Many of the practices involved in keeping and breeding these animals would also fail the “child test”, badly. As others have argued, an underage person’s apparent enjoyment of a sexual act does not mean they are therefore capable of meaningful consent to this act. Suppose someone were to argue that a child is completely okay with being kept in a crate too small for them to turn around, or that a child actually enjoys having a device called an “artificial vagina” applied to them, and that therefore the child consents to this treatment. Such claims would be considered monstrous and appalling.

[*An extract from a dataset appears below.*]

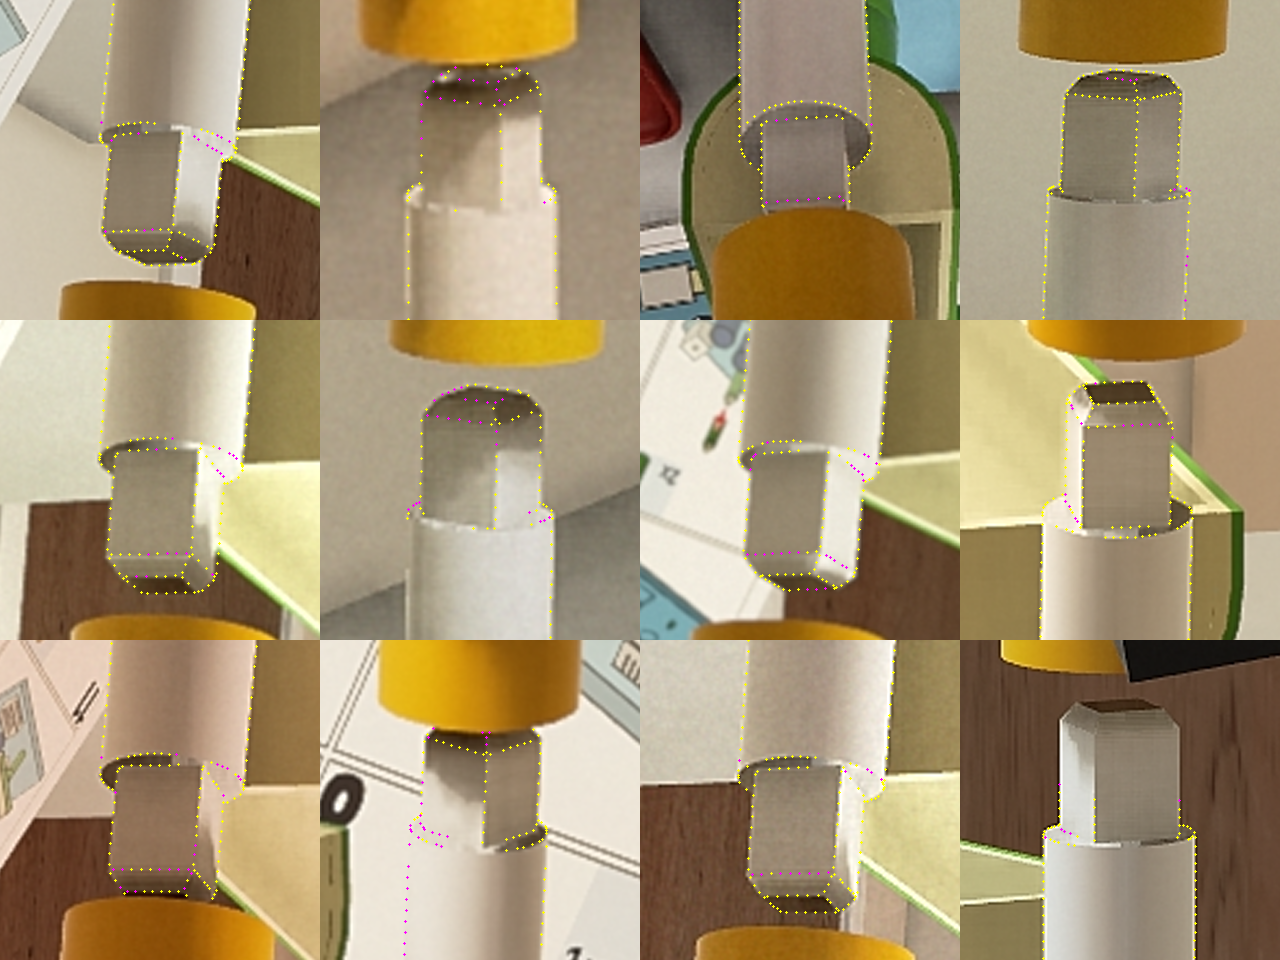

Yet most people who eat pork, drink milk, and own dogs do not seem to apply the “child test” as a standard of ethical acceptability. They are largely content to tolerate at least some of these practices in the course of the breeding and raising of animals. And if they do tolerate this, it seems unavoidably inconsistent and arbitrary to accept practices such as:

  • Providing an individual chicken with no more living space than a sheet of paper
  • Forcing chickens to walk around in piles of excrement and breathe ammonia-rich air
  • Keeping a chicken in a cage so small that it cannot extend its wings
  • Removing a portion of a chicken’s beak using a hot blade, without painkillers
  • Keeping a pregnant pig in a cage so small that it cannot walk or turn around, for several months
  • Restraining a bull to examine its reproductive organs by rectal palpation
  • Inserting a rectal probe into a bull and repeatedly applying a painful electrical current until ejaculation occurs
  • Inserting one’s entire arm into a cow in order to deposit semen onto its cervix
  • Tranquilizing a stallion to prevent it from biting or kicking during a genital examination
  • Guiding a stallion’s penis into an artificial vagina and holding the device in place until the stallion ejaculates
  • Stimulating a stallion by massaging its penis with moist towels
  • Placing a “collection cone” onto a dog’s penis
  • Manually stimulating a dog’s penis to obtain its semen
  • Introducing semen via a catheter inserted through a dog’s cervix and into its uterus, without sedation
  • Partially removing a dog’s uterus from its body via surgery, and injecting semen into it

While rejecting practices such as:

  • Stimulating a horse or dog to arousal in order to take a mold of its genitals

What sort of ethical standard would allow for the former practices while soundly rejecting the latter? In terms of potential harm to animals or violations of their consent, how would one go about isolating the act of creating animal-based sex toy molds as any more harmful or violative than the rest of these commonplace practices? What marks this case as unique?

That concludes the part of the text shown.